Free Press/February 14, 2002
By Jonathan Sher

Manitoba authorities may again investigate the brother of Aylmer pastor Henry Hildebrandt because the death of his newborn last year may have been his second child to die under questionable circumstances.

Amanda Hildebrandt died less than two hours after her premature birth last June after her parents, David and Judy, ignored their midwife and refused to go to hospital, according to Manitoba officials.

The second death surprised Manitoba officials.

"We closed the case in July, but we weren't aware of the second child dying," said Dennis Schellenberg, head of the agency that oversees Manitoba's family and children's services, adding the case could be reopened.

Several sources in the Church of God, including former pastor David Kauenhowen, say the Hildebrandts lost a young child a few years ago to a lung ailment in Mexico after they refused to place the child on oxygen.

That wasn't known last year when the province investigated the safety of two surviving children.

But the agency may re-open the case to examine what The Free Press has learned may have happened in Mexico, an official said.

David Hildebrandt has refused comment and his brother, Henry, has not returned phone calls.

The practices of the Church of God and its clashes with authorities in several provinces and U.S. states were exposed last year by The Free Press and are expected to get more American ink as early as today by the Los Angeles Times.

On July 4, Family and Children Services in Elgin County took away seven children from their Aylmer parents over allegations of medical neglect and excessive corporal punishment.

Two days later, a California toddler, whose parents belong to a sister church, died of meningitis, a death caused in part by medical neglect, a coroner ruled.

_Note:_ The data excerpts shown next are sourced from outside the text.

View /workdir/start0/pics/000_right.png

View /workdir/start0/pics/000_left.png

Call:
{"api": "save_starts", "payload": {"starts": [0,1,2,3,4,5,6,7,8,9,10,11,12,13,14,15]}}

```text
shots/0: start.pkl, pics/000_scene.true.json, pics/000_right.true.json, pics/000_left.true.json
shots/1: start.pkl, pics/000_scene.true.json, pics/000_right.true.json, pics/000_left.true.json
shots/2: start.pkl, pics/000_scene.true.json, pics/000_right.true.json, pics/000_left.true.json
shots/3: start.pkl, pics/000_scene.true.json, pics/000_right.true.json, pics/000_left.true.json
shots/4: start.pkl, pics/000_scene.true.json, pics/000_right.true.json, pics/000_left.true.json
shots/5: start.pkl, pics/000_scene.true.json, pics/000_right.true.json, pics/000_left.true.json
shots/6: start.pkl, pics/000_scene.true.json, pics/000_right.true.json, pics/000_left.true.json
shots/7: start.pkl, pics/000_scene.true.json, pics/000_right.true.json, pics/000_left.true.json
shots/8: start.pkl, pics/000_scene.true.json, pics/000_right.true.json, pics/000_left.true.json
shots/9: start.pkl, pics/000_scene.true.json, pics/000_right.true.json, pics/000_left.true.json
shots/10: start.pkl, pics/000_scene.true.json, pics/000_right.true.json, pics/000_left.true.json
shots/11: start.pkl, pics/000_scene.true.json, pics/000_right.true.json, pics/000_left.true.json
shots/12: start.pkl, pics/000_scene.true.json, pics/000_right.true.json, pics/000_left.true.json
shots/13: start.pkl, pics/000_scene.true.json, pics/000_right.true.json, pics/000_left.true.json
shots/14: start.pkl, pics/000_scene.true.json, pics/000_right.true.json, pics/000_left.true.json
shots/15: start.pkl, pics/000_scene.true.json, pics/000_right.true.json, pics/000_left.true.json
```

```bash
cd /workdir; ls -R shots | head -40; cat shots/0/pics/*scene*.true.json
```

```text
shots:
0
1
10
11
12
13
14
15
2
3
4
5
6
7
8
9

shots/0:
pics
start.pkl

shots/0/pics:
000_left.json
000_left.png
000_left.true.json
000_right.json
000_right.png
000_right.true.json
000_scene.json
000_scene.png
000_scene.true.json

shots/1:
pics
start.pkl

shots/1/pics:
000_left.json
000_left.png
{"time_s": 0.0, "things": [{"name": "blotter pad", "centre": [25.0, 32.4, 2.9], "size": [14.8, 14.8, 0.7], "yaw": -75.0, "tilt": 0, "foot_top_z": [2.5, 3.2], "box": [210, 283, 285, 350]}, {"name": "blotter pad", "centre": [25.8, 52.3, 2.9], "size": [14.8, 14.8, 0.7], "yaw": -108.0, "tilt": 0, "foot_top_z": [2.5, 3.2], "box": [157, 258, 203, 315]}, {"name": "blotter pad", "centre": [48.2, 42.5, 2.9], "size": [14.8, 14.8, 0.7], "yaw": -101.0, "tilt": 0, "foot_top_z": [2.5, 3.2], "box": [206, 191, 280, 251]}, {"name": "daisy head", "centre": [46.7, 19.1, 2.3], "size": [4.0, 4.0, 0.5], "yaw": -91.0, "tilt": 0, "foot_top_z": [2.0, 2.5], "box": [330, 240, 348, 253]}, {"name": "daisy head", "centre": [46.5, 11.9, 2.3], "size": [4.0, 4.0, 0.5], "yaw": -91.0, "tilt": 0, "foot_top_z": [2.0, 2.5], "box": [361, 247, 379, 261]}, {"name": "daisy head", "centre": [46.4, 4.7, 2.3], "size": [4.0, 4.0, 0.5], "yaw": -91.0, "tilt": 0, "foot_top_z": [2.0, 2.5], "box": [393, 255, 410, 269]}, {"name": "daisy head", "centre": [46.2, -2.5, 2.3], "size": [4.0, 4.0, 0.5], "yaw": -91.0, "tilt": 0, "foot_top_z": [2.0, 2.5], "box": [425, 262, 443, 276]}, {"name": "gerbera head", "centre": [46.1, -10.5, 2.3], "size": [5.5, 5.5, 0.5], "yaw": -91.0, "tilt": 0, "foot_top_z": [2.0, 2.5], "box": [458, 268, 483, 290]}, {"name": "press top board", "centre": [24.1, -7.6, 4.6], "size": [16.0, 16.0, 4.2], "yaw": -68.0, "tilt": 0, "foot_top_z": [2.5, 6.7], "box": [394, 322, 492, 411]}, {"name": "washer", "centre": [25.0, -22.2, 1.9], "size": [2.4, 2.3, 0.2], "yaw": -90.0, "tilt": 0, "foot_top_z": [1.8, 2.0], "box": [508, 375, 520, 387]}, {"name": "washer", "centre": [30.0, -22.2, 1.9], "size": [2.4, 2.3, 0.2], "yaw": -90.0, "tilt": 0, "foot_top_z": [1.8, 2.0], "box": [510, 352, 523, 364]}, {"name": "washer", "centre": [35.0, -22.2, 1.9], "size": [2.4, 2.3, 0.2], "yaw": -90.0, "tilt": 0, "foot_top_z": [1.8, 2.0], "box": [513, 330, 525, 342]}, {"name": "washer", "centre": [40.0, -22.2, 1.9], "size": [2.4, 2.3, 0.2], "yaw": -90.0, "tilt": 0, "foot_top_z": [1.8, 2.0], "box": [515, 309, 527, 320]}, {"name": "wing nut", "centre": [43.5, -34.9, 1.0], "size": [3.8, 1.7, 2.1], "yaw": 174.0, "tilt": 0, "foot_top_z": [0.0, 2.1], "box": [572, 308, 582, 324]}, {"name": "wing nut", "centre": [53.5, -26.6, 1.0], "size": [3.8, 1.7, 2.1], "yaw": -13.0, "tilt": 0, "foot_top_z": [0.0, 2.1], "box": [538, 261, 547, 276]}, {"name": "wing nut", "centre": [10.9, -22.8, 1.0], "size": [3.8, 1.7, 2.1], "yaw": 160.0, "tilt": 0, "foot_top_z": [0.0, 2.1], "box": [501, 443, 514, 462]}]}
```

Three previous pregnancies by the California couple, formerly of Aylmer, ended in miscarriages or stillbirths. The parents were charged with involuntary homicide and wilful cruelty to a child.

Amanda Hildebrandt's death didn't lead to charges -- a provincial medical examiner ruled the girl was so ill with infection, she'd have almost certainly died, even in a hospital.

The fate of the seven Aylmer children will be determined in a trial scheduled to begin May 27.